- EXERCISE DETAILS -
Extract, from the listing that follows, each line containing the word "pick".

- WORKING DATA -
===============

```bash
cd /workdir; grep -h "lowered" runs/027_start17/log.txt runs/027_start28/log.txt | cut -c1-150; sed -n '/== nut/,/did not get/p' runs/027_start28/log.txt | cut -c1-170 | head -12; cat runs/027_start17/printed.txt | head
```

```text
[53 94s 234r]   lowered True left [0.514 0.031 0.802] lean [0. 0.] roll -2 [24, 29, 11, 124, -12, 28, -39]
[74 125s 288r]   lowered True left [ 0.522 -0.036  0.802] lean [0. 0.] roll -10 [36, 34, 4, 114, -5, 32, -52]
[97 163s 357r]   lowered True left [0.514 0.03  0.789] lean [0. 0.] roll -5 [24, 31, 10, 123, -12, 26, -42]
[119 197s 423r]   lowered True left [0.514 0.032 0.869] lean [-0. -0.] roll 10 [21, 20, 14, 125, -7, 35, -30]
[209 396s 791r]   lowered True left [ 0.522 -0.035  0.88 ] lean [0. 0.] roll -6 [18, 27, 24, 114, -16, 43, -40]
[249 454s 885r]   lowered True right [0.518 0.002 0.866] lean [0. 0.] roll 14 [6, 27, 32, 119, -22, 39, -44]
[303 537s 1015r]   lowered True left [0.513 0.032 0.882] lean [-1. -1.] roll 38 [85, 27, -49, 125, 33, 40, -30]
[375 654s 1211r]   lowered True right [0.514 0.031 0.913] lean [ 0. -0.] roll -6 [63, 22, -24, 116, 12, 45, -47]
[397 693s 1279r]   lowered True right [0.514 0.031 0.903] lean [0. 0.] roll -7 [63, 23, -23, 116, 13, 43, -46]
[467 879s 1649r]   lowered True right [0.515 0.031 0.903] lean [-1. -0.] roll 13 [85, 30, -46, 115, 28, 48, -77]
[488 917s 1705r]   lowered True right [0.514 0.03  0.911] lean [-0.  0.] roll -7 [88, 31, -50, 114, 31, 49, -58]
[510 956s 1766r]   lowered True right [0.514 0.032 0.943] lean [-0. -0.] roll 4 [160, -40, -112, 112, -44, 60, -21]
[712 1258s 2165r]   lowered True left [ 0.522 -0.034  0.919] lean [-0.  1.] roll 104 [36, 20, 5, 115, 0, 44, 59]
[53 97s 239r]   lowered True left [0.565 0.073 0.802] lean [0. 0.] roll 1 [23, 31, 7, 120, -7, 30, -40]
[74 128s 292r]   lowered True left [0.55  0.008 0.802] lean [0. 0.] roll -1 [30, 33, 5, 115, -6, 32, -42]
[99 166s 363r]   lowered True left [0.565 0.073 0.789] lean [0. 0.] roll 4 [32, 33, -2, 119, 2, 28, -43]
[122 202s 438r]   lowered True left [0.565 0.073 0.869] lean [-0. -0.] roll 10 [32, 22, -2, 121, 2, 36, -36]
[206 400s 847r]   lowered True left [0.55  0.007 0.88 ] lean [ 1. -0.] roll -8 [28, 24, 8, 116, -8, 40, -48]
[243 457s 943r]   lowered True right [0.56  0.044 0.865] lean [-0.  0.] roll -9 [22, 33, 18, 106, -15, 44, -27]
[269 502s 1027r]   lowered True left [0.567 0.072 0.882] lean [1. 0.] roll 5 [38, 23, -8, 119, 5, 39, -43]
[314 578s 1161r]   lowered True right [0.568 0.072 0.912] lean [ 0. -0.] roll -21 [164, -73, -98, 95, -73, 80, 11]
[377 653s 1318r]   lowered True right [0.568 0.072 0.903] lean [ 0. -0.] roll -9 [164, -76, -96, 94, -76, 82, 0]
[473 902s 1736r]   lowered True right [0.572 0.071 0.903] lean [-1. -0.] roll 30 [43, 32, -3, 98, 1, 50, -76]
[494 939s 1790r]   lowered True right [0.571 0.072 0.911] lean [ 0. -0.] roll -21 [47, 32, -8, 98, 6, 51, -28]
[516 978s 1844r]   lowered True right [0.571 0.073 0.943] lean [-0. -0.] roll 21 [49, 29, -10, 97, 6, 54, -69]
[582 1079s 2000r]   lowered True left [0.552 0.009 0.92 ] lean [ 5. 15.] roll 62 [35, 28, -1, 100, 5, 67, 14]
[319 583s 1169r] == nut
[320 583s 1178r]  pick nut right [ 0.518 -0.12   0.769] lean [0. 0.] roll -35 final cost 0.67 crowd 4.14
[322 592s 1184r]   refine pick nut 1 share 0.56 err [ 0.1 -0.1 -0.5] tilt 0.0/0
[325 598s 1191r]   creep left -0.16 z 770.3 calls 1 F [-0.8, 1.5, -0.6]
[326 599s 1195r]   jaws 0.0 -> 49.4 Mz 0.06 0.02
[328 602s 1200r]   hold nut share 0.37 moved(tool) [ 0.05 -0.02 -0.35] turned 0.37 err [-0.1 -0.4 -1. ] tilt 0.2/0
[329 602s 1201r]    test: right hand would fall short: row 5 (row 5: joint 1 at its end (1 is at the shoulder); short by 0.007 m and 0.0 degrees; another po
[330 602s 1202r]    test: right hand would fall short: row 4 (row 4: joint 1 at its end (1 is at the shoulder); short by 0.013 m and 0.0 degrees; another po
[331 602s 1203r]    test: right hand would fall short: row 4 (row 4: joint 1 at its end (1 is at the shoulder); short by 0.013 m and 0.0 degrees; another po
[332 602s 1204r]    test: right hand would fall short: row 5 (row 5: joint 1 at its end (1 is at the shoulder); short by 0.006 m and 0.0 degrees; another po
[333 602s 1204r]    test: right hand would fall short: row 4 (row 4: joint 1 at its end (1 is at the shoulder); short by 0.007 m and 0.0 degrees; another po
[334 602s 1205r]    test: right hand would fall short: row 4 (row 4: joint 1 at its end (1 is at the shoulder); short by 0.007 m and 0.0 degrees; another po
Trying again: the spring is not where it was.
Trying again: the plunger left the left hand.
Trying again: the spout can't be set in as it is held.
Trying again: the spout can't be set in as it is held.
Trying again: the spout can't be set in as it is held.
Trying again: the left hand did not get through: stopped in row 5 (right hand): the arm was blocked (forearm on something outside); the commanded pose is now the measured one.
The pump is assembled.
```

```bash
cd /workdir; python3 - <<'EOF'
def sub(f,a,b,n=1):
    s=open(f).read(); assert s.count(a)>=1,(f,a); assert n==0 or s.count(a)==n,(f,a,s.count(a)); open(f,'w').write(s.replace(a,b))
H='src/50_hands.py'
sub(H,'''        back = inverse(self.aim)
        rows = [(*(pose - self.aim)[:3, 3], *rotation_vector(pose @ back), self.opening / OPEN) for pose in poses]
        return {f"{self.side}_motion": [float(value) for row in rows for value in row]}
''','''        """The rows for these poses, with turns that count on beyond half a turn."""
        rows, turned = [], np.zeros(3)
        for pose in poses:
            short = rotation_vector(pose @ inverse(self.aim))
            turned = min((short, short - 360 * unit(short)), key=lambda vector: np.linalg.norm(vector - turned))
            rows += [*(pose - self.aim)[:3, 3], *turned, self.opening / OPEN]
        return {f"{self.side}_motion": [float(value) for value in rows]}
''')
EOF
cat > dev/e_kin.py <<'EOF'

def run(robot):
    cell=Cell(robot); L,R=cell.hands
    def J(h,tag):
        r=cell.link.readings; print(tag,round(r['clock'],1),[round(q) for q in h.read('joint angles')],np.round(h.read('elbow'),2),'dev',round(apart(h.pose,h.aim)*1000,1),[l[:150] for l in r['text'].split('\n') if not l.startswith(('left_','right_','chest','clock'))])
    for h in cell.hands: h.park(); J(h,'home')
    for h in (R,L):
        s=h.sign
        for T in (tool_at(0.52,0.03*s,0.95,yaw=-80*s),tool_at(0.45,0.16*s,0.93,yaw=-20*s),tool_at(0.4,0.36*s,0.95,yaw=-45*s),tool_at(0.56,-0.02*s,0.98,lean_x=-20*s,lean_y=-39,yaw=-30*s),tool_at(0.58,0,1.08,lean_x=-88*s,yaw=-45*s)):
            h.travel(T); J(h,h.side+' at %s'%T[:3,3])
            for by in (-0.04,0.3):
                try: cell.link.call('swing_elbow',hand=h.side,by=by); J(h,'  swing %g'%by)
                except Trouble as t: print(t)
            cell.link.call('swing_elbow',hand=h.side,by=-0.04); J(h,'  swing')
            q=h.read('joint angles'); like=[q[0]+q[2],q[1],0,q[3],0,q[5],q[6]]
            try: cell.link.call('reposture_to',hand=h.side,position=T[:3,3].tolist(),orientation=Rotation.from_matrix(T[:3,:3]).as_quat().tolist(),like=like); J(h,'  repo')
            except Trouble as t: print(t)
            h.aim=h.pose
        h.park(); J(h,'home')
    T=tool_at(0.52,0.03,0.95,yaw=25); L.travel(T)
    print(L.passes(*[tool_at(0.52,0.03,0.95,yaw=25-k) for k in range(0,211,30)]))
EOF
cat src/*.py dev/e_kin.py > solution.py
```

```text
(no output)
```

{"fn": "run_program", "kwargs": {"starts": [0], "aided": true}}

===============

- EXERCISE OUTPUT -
[320 583s 1178r]  pick nut right [ 0.518 -0.12   0.769] lean [0. 0.] roll -35 final cost 0.67 crowd 4.14
[322 592s 1184r]   refine pick nut 1 share 0.56 err [ 0.1 -0.1 -0.5] tilt 0.0/0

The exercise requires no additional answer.